Его стихи нужны нам позарез
Анатолий ПАНАСЕЙКО
Девятого января к харьковскому поэту Борису Чичибабину пришел девяностый день рождения. На именины-чтения съехались друзья-почитатели из многих уголков бывшего Союза, но уже девятнадцатый раз не было юбиляра.
Книгочей, мыслитель, воин, политзаключенный, изгой, Лауреат Государственной премии…
Вестник света. Его печаль светла и возвышающа.
Пришедшего с войны защитника Родины — за протестную поэзию — бросают в сталинский концлагерь, где он продолжает воспевать любовь и красоту и разоблачать носителей зла и лжи.
Возможность заниматься творчеством в скотских условиях объясняется тем, что Чичибабин знал наизусть уйму стихотворений и читал их, как Бог. За это его любили и товарищи по несчастью, и урки, и тюремщики. И, как любимица публики, устроили работать учетчиком сваленного леса и ютиться в отдельной каморке.

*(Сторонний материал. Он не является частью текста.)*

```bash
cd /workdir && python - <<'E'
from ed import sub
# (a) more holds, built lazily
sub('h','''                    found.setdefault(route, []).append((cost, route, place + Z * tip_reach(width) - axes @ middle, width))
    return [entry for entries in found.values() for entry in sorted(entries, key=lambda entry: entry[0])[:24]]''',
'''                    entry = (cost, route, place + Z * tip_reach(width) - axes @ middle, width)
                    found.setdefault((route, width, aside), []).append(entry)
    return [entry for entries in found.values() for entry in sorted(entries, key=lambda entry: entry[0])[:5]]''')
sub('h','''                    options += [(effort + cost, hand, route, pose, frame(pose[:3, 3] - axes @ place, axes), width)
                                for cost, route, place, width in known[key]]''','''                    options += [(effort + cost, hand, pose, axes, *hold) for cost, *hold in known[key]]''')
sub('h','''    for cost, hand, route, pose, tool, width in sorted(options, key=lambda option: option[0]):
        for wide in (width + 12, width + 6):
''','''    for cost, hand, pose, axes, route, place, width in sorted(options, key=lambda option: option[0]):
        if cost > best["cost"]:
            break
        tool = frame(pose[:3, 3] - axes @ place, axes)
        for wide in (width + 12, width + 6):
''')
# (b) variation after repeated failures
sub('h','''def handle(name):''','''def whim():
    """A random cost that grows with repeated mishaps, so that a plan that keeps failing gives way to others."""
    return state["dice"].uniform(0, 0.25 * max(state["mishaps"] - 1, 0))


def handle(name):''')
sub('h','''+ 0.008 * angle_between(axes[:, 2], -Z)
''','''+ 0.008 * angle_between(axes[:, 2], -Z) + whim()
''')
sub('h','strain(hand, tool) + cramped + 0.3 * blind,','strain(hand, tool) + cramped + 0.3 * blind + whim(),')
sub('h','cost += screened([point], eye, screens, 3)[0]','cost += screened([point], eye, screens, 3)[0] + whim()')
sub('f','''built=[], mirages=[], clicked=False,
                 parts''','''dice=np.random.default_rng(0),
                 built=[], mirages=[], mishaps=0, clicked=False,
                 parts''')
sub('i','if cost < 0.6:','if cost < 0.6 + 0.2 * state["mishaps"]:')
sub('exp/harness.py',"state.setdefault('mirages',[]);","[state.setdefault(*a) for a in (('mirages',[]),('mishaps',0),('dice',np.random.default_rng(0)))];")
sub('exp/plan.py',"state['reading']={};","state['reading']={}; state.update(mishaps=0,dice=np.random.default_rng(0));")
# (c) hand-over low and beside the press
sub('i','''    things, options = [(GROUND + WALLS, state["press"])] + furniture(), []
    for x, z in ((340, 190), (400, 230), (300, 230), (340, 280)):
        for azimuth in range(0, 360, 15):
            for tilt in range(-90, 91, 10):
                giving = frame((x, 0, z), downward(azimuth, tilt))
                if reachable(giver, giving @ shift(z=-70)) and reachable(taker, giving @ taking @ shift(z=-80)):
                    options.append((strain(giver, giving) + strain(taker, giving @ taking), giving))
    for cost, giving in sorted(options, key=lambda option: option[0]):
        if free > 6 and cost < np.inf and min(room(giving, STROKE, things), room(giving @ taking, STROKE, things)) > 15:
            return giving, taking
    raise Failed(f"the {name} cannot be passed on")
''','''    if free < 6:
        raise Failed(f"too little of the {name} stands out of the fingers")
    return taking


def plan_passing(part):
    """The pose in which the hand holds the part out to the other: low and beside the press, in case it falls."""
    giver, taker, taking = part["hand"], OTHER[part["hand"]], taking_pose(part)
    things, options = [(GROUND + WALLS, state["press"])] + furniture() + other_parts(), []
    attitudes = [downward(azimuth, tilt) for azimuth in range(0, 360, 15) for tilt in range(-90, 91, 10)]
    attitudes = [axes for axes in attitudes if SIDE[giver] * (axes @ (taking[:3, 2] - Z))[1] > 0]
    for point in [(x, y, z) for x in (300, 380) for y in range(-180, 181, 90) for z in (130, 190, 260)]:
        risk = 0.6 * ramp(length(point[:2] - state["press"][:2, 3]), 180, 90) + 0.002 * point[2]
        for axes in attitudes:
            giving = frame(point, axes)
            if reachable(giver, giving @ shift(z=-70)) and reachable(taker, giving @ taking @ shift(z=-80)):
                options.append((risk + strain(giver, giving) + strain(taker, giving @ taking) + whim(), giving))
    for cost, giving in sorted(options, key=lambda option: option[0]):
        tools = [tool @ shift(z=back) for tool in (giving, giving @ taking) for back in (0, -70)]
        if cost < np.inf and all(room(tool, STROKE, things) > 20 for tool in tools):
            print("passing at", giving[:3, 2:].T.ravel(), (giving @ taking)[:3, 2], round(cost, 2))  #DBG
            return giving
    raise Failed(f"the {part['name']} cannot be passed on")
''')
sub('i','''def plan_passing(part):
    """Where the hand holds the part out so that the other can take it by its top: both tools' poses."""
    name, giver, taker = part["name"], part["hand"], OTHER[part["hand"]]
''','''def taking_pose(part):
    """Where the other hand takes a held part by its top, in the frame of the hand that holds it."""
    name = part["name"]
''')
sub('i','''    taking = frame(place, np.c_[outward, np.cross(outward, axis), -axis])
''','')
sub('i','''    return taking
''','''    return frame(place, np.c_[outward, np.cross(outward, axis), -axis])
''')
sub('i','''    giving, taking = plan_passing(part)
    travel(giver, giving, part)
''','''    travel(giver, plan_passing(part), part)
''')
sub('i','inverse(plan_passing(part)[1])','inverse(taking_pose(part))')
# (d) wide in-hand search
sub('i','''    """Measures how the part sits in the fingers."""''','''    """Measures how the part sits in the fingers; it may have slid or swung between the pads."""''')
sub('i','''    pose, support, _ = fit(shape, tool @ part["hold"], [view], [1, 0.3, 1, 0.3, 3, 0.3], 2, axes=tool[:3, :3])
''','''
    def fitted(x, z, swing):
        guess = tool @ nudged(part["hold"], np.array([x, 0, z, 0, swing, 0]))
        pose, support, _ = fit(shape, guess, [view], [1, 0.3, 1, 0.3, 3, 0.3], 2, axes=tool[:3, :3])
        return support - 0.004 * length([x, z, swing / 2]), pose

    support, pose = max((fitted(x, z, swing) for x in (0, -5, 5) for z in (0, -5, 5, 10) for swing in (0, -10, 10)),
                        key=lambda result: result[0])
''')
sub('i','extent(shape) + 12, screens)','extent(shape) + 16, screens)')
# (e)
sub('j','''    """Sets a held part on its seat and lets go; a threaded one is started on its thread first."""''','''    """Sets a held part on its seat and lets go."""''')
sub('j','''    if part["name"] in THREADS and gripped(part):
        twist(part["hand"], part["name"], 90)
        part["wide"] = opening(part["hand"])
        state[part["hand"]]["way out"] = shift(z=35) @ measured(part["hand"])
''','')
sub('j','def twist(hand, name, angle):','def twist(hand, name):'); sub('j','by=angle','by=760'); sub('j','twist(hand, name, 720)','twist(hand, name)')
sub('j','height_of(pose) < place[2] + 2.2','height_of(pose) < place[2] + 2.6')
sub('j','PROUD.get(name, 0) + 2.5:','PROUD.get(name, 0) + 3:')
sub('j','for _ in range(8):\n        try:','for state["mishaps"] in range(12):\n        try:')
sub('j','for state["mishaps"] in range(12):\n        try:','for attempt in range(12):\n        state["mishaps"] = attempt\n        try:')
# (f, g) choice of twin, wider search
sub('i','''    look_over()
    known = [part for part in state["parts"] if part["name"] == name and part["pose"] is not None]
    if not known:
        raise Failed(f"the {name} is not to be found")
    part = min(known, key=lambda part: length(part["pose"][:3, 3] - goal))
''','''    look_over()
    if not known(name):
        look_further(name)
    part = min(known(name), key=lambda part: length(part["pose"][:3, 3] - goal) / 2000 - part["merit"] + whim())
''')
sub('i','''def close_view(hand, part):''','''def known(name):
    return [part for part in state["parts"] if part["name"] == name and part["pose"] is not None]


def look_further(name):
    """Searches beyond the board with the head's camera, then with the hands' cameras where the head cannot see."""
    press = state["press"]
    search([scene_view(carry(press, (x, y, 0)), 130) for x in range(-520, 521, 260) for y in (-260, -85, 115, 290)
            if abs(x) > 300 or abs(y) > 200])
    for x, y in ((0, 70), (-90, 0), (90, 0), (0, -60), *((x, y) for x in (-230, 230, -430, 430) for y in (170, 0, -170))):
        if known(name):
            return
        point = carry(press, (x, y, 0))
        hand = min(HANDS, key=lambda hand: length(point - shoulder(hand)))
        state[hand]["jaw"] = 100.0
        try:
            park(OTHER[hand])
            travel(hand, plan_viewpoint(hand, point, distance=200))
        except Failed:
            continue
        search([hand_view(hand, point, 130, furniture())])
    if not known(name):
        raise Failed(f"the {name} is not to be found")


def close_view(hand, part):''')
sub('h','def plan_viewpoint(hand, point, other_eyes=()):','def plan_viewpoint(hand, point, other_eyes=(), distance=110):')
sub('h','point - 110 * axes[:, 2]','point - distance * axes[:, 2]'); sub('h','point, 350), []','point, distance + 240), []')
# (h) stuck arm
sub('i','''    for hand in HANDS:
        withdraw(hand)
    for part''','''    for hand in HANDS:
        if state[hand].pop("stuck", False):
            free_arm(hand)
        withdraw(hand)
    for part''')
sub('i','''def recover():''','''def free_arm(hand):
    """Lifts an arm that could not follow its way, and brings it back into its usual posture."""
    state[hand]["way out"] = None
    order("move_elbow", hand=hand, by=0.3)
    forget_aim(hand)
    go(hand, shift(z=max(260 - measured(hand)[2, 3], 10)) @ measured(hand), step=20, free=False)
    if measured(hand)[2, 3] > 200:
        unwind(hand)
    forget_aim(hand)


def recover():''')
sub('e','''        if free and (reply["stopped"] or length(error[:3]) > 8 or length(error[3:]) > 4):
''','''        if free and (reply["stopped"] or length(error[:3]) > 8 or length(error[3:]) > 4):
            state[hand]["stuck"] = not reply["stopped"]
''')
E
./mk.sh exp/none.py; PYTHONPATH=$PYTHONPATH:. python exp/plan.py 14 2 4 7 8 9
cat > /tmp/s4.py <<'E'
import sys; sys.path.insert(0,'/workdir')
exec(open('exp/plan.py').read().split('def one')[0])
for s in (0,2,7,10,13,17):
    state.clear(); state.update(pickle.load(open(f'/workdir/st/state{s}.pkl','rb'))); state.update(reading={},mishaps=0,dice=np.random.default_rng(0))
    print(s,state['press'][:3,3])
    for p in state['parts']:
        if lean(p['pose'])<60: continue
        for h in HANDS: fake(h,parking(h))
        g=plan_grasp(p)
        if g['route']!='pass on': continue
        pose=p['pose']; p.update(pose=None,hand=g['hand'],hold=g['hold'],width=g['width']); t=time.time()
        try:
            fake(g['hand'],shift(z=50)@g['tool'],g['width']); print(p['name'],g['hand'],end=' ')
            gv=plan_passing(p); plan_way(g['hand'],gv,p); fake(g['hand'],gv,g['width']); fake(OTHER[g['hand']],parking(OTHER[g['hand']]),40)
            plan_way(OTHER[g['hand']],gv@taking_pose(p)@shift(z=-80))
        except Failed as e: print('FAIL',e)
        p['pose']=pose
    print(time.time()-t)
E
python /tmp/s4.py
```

После пятилетнего, смешного по тем временам заключения, Чичибабин возвращается в родной город и пишет:
И мой дух не упал,
от разрух и опал,
От опричников
и проходимцев…
Мы смыслом изошли,
мы духом обнищали,
И жизнь у нас на лжи,
и церкви на крови…
Смелым словом звеня,
В стихотворном свободном
полете,
Это вы из меня О своем
наболевшем орете…
А Я ЖИВУ НА УКРАИНЕ
(отрывок)
Извечен желтизны и сини —
земли и неба договор...
А я живу на Украине
с рождения и до сих пор.
От материнского начала
светила мне ее заря,
и нас война лишь разлучала
да северные лагеря.
В ее хлебах и кукурузке
мальчишкой, прячась ото всех,
я стих выплакивал по-русски,
не полагаясь на успех.
В свой дух вобрав ее природу,
ее простор, ее покой,
я о себе не думал сроду,
национальности какой,
но чуял в сумерках и молньях,
переполохе воробьев
у двух народов разномовных
одну печаль, одну любовь...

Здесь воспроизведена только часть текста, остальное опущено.